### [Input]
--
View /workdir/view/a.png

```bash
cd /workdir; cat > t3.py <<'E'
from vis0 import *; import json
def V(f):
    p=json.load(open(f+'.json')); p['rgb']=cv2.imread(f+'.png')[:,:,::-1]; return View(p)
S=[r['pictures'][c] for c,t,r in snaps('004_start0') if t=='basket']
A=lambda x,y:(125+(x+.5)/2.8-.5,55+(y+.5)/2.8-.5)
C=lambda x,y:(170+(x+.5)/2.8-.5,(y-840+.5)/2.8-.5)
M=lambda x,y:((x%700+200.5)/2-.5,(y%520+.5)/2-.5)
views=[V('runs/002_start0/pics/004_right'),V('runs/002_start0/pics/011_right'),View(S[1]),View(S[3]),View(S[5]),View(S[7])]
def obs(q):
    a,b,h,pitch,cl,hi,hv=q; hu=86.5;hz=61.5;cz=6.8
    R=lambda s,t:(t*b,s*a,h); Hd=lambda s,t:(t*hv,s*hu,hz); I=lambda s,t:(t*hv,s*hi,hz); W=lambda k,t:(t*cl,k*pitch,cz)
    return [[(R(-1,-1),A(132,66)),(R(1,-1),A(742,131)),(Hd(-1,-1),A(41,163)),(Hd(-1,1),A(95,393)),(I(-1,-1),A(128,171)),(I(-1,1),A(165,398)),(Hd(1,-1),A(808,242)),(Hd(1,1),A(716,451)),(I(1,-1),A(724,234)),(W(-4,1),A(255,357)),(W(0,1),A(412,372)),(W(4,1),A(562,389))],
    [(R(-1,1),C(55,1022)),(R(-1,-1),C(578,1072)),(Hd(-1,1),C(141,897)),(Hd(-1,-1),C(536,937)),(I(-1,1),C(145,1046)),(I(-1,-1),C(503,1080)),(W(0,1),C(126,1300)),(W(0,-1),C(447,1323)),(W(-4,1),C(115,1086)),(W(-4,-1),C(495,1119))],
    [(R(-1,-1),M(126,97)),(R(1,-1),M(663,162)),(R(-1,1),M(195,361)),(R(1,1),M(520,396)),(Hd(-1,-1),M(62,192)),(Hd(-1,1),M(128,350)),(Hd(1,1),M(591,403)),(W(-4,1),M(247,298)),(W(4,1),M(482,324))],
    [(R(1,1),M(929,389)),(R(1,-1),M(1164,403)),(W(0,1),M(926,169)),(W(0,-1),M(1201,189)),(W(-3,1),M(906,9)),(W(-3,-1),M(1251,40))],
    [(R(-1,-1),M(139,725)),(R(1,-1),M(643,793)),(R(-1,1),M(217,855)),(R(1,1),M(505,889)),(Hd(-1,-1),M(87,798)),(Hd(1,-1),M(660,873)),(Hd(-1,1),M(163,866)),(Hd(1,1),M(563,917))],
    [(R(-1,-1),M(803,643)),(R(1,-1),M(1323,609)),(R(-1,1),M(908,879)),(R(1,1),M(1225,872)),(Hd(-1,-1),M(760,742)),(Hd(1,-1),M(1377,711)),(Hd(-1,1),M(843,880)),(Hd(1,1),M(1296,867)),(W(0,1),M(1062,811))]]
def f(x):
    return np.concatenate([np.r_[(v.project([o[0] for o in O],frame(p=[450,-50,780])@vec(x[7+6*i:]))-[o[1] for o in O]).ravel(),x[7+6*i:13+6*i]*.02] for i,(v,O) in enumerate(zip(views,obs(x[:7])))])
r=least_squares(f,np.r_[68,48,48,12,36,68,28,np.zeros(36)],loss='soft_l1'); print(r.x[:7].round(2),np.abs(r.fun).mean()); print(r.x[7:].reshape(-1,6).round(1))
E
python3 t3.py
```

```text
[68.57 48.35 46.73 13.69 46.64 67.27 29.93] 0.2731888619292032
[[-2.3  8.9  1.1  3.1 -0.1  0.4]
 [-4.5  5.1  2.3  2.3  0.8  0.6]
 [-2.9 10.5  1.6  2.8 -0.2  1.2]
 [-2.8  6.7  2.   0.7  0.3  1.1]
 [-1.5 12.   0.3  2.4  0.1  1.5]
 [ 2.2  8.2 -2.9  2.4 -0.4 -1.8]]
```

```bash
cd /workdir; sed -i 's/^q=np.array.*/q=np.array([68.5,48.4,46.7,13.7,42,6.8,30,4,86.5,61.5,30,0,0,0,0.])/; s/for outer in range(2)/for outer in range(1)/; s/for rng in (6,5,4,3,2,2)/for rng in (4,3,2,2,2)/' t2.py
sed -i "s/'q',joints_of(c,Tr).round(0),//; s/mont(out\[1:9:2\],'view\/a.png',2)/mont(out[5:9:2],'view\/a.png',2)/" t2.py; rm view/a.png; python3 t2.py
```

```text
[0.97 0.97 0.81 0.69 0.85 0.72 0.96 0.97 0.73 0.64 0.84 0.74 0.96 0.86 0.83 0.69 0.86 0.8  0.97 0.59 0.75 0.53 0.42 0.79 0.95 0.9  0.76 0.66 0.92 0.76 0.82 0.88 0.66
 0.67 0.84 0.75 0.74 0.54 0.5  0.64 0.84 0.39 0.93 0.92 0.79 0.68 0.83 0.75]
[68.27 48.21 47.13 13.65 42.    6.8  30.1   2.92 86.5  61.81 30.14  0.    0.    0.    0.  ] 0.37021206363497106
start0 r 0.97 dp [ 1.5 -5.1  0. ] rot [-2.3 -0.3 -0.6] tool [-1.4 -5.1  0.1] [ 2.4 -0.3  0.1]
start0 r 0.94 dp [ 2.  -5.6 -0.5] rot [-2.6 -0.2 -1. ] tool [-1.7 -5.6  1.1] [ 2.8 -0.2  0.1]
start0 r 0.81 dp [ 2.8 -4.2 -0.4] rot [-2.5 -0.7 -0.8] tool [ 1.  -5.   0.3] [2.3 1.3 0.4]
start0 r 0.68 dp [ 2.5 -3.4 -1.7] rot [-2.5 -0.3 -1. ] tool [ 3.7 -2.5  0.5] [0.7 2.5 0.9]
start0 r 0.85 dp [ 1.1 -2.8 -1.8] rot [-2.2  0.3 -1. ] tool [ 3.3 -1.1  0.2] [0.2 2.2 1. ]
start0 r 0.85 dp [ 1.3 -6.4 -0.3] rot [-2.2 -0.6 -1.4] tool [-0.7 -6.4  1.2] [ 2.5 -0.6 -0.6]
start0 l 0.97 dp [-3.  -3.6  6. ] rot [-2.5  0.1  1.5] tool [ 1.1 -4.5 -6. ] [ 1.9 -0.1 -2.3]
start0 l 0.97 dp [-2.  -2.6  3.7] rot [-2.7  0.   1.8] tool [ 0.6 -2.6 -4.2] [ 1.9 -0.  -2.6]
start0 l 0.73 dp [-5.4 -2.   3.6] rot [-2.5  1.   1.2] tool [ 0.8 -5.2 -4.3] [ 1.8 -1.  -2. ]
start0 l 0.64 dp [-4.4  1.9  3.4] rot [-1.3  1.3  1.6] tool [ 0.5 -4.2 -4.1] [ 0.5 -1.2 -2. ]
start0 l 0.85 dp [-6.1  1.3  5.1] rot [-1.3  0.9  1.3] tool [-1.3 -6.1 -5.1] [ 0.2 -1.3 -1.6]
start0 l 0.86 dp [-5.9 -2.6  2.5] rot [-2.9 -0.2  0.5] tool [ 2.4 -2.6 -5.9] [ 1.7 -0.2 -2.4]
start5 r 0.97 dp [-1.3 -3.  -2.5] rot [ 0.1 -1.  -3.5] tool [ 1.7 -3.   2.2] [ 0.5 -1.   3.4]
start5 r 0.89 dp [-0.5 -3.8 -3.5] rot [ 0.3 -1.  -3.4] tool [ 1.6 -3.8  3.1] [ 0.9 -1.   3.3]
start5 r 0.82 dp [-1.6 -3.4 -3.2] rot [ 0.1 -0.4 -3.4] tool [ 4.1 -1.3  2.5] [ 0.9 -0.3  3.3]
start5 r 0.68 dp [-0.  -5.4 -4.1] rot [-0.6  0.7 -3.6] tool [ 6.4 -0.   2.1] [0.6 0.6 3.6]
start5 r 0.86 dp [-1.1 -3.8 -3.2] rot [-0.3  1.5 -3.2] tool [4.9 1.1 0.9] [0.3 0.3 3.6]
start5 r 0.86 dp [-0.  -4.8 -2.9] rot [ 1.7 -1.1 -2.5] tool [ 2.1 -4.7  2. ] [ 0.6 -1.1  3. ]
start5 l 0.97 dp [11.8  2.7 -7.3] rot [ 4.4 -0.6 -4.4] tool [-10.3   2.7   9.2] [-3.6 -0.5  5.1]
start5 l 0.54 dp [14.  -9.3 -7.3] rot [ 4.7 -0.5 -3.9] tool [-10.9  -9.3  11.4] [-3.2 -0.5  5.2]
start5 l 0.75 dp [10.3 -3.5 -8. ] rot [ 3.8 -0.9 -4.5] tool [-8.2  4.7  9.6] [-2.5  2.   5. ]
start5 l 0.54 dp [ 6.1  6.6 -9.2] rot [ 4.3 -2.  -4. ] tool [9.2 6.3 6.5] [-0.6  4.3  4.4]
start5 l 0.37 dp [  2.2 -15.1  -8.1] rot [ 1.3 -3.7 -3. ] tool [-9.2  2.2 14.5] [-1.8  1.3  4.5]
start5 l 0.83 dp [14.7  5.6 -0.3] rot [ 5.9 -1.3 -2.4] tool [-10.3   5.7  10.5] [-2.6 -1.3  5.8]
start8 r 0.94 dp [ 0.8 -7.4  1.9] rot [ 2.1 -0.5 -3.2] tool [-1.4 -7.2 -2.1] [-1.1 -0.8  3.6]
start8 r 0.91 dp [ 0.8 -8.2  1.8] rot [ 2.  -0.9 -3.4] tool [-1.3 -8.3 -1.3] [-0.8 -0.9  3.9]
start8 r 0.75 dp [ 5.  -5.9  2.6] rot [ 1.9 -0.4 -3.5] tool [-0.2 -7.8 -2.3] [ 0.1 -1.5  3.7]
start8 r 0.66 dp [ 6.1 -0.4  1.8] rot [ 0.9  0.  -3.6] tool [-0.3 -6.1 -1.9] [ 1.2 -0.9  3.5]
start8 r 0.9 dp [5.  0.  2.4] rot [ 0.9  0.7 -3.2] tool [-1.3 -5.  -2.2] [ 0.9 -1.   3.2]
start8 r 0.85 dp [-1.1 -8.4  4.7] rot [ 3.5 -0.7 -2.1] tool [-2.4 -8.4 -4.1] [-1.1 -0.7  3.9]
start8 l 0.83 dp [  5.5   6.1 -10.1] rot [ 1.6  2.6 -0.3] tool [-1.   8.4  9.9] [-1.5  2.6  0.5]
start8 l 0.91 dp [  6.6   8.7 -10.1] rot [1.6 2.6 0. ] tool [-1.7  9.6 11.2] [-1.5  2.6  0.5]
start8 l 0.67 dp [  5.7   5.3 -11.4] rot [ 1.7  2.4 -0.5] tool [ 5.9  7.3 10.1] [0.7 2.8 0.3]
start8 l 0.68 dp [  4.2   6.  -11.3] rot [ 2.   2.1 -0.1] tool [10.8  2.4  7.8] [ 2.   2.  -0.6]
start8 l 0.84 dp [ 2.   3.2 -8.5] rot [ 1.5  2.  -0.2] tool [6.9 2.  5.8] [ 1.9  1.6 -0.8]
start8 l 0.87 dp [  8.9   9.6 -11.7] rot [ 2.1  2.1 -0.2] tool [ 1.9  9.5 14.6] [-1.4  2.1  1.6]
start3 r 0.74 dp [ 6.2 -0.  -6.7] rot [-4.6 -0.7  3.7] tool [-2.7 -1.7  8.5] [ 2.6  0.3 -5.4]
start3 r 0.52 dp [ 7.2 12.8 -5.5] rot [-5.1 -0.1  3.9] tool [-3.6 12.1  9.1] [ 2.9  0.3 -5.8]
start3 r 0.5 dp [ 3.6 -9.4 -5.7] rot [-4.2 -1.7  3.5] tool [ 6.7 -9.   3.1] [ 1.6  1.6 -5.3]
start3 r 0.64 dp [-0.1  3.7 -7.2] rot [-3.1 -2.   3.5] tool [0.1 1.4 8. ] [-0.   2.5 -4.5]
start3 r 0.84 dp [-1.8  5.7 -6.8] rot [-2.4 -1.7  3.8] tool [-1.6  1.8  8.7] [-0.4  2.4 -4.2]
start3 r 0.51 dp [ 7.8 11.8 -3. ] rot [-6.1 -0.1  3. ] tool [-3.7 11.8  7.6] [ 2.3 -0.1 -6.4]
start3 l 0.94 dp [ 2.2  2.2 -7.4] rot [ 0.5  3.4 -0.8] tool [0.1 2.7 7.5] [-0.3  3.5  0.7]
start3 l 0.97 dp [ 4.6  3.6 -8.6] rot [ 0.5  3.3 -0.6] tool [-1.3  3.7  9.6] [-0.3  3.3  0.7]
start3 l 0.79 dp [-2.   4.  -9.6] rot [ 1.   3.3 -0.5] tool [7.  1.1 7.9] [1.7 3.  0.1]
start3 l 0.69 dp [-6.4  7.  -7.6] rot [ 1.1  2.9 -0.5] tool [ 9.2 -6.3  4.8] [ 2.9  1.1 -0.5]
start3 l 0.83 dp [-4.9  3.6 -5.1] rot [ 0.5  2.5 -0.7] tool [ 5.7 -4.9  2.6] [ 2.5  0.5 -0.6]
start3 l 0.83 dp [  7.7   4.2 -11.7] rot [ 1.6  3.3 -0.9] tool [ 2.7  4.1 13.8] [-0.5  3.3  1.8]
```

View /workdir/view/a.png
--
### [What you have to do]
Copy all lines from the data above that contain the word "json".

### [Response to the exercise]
from vis0 import *; import json
    p=json.load(open(f+'.json')); p['rgb']=cv2.imread(f+'.png')[:,:,::-1]; return View(p)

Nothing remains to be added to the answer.